Advisors aren’t there because they are mathematically literate.

They are there to wow prospective clients into buying their thieving products.

After all, FAs and their ilk are no more than commission sales people. they don’t have to be numerate. At least, nothing beyond telling if one number is larger or smaller than another.

The author of this article doesn’t have a good command of mathematics but rather the use of hyperbole . Ironically Patrick’s articles have “exponentially” gone down in quality in the last year.

That’s exponential, 5 to the power 1

Those with slightly longer memories will recall Equinox. It was excellent. Sadly, for its customers at least, it was taken over by PSG & systematically destroyed. Hopefully ZAR X can emulate, or better, the Equinox offering.

Great that things get cheaper and easily available.

It is a vast number of funds to screen to find which 10% will beat a particular index though.

In the States migration seems to be towards ETF’s though. In August the US ETF industry broke through the $4 trillion mark. Europe closing in on the $1 trillion mark. Many just simple index tracking ETF’s.

We have these available locally but the uptake seems pedestrian at best.

Is SA a little behind the curve? This could be because of our dependence on Asset Managers selling us their unit trusts?

In other words South Africans might be a little illiterate financially.

….so true on local uptake of etf …but perhaps it’s the low variety of the big international etf houses such as Vanguard, Blackrock, Fidelity or Spyder

I decided international platforms like give these choices for South Africans wanting a larger variety

Unit trusts invest in a lot more instruments than the 370 odd listed companies in SA. Bonds ,cash,derivates ,offshore ,metals ,etc.
The 1600 unit trusts are probably being double-counted anyway to some extent – different fee classes of the same fund.
The thing to understand here – is 0.35% upfront cost worth it when you can likely access the fund on another established platform for no upfront fee?
If they can move the industry toward NOT filling in a form each time you transact they deserve success.

Its about time! The average S.A investor has been dictated to by the big industry players in pricing, fund choice and/or sales driven targets to achieve their own corporate agendas. Its about time the man in the street can get real value in pricing, choice etc
Thank you ZAR X, we will see how people vote with their feet…

Great initiative that will undoubtedly get push-back from LISP’s and other Fund linked platforms.

ZAR X is bringing its T+0 exchange technology and pricing to the CIS industry and removing costly intermediaries which is long overdue. Looks like ZAR X will be fund manager agnostic although I would suggest some sort of fund DD in a similar manner in which listings are screened as there are way too many funds.
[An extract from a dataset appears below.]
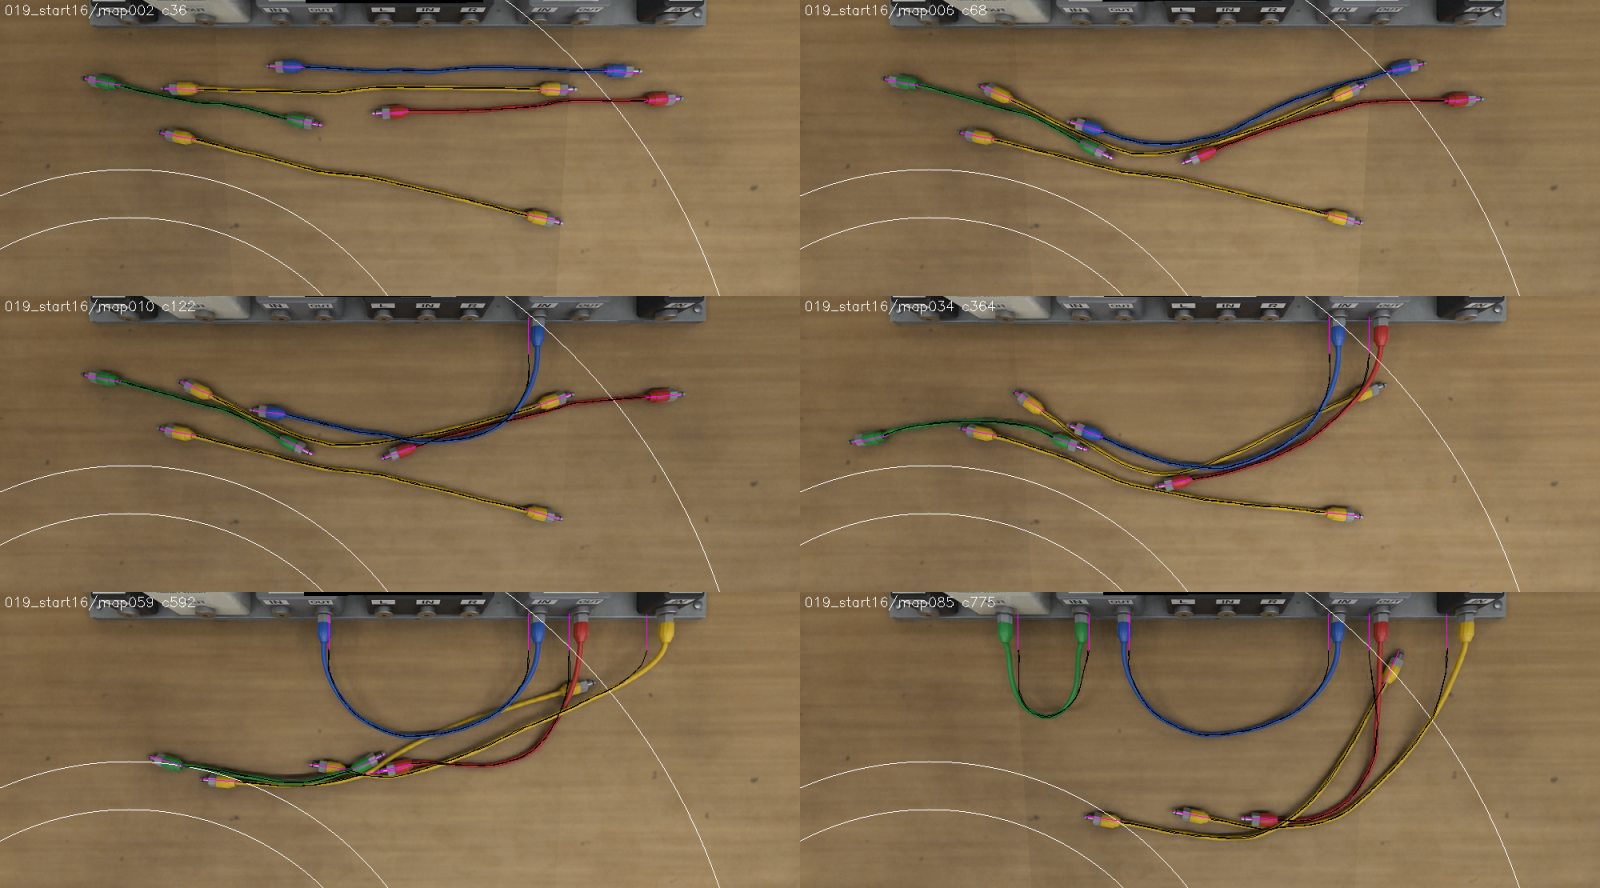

The great thing here is that I can access a fund directly through their Mobi App which includes a digital FICA solution. No paperwork. All I pay is a once off fee of 35 bps on execution. with no other hidden broker fees, monthly administration fees or platform costs. The Collaborative Exchange produced an interesting report on platforms which included their fees.

It will be interesting to see how this develops vs ETF’s. ETF’s were devised to trade like a security (with its low execution costs) to avoid the fee intensive CIS industry. To do so an ETF had to subject itself to the historic T+3 settlement cycle of exchanges and appoint a market maker to quote a bid/offer (which in most cases adds little value). The biggest weakness of an ETF is the tracking error. So if I can buy a unit trust through an exchange at NAV at T+0 with guaranteed liquidity (trade against the fund ) in the same manner as my shares why do I need an ETF? Assuming of course that a unit trust holder is not a speculative investor.

Because the UT fees are still more expensive than ETF’s.

An ETF can only be bought through a stockbroker. You have to add in those execution fees which can range from 0.2% to 1.5%. Assuming of course that the man in the street can actually open a stockbroking account as most will not even look at you unless you have at least R50k. At this level the fees and costs will eat your profits. Hence the growth of the UT industry where can I can invest as little as R200 pm. And hence the slow uptake in ETF’s.

To add to it – investors can invest directly with unit trust managers at 0% upfront fees and without a financial advisor – therefore if you do not require advice, then the cheapest route is to invest direct and not via and platform or exchange.

As share trader I view the ZAR X fee as an execution cost. UT’s are typically long term investments held for 3 years on average (so my mates in your industry tell me. So if an investor holds their units via a platform for 3 years they will end up paying on average nearly 1.5%. The UT industry is notorious for the hidden costs. So whilst a Fund may have a direct offering it will be at a higher fee class. There is also the question of efficiencies. Platform turnaround times on cash payouts and switches are dismal compared to the exchange market. Platforms did a lot of interest skimming in this period. So one needs to look at the whole cost or “best execution”.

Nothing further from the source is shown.